The Importance of Generally Accepted Standards of Care

Wit v. United Behavioral Health

October 10, 2022

In most health insurance policies, autism spectrum disorder (ASD) falls under the benefits category of mental health, not physical medicine. This categorization is related to ASD’s inclusion in the Diagnostic Statistical Manual (DSM-V) which is the handbook used by health care professionals in the U.S. and much of the world as the authoritative guide to the diagnosis of mental disorders. In addition to a diagnosis of ASD, many autistics, including children, have other mental health conditions such as anxiety, attention disorders, or depression. They may also experience physical symptoms such as sleep disorders, gastrointestinal problems, seizures, etc. The article below explains an important legal case about mental health insurance benefits and how its reversal could harm the autism community.



There are often differences between how insurance companies cover mental health conditions and how they cover physical medicine conditions. Unlike patients who use insurance benefits for a physical condition—one that is medical or surgical in nature—patients with mental health conditions often face provider visit limits, annual dollar caps, and tougher medical necessity standards.

The Case

In 2019 there was a landmark case for our community, Wit v. United Behavioral Health. In this federal case, 11 plaintiffs sued United Behavioral Health (UBH), a subsidiary of United Healthcare, in a class action (large group) lawsuit. The plaintiffs claimed that UBH failed its beneficiaries by going against the generally accepted standard of care for mental health conditions. The term “generally accepted standards of care” means standards that are widely accepted as medically necessary by medical professionals who treat such patients. During the trial, the plaintiffs presented evidence that UBH used its own guidelines—instead of generally accepted standards of care—to keep costs down.

The Court’s Decision

At the end of the trial, the District Court found UBH had violated several laws. In the ruling, the court set out 8 principles that insurance companies must use when making medical necessity determinations for mental health conditions:

  1. Underlying conditions, not just symptoms, must be treated.
  2. Co-occurring conditions must be considered when deciding on the appropriate level of care.
  3. Treatment should be at the least intensive and least restrictive level that is safe and effective.
  4. When the appropriate level of care is not clear, the provider should place the patient in a higher level of care.
  5. Services needed to maintain progress or prevent regression are part of an effective treatment plan.
  6. The right length of treatment is based on the individual needs of the patient; there is no set duration for treatment.
  7. The needs of children and teens must be taken into account when making level-of-care decisions.
  8. The appropriate level of care should be based on a holistic multidimensional assessment.

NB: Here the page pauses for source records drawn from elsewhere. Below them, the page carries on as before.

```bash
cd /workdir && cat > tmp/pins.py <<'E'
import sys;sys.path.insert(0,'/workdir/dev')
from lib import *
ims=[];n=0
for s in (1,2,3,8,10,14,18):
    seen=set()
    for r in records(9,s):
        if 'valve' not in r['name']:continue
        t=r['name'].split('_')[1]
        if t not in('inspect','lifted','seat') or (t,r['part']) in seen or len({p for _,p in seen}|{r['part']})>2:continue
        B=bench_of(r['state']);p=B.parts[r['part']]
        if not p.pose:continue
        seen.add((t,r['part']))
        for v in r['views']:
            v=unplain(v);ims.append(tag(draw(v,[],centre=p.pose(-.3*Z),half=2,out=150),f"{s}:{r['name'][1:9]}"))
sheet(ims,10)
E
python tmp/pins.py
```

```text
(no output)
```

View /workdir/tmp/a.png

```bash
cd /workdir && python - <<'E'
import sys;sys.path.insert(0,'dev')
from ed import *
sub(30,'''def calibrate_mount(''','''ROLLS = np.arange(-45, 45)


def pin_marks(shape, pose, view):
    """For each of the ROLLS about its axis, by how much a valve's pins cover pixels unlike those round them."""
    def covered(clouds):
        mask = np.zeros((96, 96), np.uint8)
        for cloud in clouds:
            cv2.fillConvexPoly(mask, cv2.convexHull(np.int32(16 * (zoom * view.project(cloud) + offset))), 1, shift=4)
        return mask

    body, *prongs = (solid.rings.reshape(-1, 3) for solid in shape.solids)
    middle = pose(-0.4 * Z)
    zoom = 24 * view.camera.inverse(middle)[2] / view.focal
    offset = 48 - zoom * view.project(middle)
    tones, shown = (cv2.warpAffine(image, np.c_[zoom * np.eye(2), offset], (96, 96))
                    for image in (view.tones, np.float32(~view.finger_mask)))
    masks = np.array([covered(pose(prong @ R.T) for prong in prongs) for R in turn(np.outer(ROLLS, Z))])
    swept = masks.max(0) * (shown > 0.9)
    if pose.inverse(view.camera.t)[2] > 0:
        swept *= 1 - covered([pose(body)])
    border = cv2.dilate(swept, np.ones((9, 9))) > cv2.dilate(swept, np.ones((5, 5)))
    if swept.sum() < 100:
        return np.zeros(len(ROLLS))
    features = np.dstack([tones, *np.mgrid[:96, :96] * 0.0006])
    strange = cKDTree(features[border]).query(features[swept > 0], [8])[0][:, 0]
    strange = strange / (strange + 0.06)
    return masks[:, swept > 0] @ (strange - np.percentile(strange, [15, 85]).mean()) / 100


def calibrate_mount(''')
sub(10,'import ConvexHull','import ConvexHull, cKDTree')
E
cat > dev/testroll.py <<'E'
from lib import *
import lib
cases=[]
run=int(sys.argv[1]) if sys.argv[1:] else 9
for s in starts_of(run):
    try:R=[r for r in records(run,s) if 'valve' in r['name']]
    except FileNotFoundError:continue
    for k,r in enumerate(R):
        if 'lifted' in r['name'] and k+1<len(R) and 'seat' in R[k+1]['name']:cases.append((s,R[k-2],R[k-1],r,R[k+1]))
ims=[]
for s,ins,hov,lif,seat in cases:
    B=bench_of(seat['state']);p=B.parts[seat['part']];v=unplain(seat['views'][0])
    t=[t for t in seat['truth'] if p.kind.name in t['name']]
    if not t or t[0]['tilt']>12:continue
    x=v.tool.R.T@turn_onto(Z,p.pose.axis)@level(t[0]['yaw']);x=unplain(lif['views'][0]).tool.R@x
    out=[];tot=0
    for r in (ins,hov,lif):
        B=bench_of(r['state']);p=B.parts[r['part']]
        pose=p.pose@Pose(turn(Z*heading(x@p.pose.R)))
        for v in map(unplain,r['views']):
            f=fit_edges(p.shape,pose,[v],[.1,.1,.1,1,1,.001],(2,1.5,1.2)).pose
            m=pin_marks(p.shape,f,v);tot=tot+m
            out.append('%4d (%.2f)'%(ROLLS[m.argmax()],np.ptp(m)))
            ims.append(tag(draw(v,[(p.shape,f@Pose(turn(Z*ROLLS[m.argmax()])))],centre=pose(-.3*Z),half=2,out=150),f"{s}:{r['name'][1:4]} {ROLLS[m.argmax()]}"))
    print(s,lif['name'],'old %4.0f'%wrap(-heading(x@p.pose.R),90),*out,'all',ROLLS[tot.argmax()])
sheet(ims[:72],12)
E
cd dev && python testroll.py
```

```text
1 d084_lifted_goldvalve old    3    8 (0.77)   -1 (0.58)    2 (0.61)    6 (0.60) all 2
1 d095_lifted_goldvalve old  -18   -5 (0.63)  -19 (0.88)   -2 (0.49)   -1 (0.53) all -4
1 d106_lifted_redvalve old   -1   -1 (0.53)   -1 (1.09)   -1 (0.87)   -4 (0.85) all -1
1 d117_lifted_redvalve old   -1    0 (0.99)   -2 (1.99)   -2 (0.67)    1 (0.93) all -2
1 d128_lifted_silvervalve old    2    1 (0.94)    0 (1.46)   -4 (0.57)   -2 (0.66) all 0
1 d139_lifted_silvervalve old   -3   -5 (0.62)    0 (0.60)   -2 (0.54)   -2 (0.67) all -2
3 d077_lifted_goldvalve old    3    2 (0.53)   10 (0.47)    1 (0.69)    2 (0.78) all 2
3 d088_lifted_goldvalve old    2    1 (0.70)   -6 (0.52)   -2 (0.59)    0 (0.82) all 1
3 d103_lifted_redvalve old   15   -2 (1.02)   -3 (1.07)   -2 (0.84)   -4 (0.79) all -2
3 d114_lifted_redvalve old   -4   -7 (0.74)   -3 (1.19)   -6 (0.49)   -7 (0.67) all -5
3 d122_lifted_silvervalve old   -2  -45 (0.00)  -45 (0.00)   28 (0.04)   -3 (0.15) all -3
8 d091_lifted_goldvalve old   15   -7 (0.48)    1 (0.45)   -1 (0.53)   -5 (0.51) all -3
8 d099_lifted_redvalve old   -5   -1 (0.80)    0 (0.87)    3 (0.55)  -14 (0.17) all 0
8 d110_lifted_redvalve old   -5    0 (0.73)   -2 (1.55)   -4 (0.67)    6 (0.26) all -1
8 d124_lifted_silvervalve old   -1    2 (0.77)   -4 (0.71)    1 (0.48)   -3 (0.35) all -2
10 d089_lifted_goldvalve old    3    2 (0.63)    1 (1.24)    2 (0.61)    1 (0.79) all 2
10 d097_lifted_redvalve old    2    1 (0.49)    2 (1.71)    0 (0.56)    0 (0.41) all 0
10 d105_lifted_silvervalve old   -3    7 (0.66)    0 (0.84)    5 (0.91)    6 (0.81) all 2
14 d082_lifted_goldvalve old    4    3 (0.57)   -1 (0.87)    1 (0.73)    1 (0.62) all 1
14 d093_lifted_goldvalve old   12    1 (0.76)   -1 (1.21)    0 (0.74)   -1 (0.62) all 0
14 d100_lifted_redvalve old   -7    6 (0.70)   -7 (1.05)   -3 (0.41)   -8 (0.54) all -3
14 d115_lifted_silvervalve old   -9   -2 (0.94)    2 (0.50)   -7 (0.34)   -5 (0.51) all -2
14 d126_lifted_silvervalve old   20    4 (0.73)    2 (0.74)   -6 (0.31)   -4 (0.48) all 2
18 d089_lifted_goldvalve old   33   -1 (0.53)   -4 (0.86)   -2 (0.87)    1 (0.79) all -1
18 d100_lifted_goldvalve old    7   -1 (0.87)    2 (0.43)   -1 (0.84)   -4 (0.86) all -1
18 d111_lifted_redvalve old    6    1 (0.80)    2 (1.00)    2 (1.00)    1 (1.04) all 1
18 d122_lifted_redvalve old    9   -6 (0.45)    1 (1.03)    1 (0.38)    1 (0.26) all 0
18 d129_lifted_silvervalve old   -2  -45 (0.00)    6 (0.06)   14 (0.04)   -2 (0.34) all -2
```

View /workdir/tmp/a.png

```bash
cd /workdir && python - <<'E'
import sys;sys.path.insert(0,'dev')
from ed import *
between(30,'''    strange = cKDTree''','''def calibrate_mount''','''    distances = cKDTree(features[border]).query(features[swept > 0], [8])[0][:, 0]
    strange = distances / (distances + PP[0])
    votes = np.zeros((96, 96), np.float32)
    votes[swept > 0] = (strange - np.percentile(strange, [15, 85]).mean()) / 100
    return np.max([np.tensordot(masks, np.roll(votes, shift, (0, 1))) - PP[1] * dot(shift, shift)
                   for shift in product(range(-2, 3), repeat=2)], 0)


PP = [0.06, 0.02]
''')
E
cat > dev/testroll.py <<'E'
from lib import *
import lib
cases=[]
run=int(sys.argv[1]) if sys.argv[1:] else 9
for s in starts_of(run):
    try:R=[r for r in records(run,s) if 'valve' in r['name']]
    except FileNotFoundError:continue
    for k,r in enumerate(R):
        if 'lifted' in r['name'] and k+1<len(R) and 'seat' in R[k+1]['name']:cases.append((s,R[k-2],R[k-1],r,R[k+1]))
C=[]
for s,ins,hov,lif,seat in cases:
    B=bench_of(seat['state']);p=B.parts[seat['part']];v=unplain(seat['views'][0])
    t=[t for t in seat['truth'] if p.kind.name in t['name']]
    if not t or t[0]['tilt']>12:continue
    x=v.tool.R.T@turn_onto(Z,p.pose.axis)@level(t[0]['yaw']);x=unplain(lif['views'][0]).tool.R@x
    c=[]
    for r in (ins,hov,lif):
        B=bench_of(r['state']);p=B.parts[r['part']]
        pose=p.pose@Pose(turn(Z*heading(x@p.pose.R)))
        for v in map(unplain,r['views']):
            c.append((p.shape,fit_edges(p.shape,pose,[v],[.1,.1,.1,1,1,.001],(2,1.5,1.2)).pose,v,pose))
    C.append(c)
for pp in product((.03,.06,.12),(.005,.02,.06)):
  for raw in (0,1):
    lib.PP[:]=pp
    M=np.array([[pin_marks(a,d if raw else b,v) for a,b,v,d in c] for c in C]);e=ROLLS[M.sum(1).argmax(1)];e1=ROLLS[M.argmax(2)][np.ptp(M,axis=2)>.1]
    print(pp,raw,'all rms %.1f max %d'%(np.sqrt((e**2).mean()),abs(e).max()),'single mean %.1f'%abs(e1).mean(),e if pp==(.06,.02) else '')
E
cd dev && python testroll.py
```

These principles could be applied to employer-sponsored insurance plans (those governed by federal “ERISA” law) as persuasive authority. Four states have recognized the importance of these these principles and passed them as state law (California, Illinois, Oregon, and Georgia).

How the Court’s Decision Supports the Needs of the Autism Community

For the autism community, these principles address the following common insurance problems:

  • Denials or partial denials for treatment because of a patient’s “lack of progress”
  • Denials of intensive treatment because a patient does not have “severe” challenges
  • Partial denials for treatment because the patient is making progress or is likely to make progress at a reduced level of care
  • Denials or partial denials for treatment due to the number of years the patient has been receiving treatment
  • Insufficient consideration of the patient’s developmental stage for medical necessity determinations

The Reversal

In March of 2022, a three-judge panel of the Ninth Circuit Court of Appeals overturned the District Court’s decision and ruled that it is “not unreasonable” for insurers to provide benefits outside of generally accepted standards of care. In response, the plaintiffs are requesting an en banc rehearing which would include eleven Ninth Circuit judges. There is no set timetable for when the decision on rehearing will be issued.

The implications of the reversal—and if the rehearing is denied—for our community are significant. Autistic individuals need coverage for medically necessary services based on recommendations from the medical community that serves them, not based on factors that are important to health insurance companies like cost.

The Future

The Wit decision represents the most successful effort to date to hold health insurers accountable for unequal coverage of mental health disorders. Given the importance of this case, if the District Court’s decision is not upheld, it is likely the plaintiffs would request a review to the U.S. Supreme Court.

Autism Speaks and other groups that advocate for those with mental health disorders are concerned about the Wit reversal and are following the appeal closely. We encourage the autism community to keep up to date with the developments of this case and its impact in their state and across the nation. Autism Speaks will provide additional updates as they become available.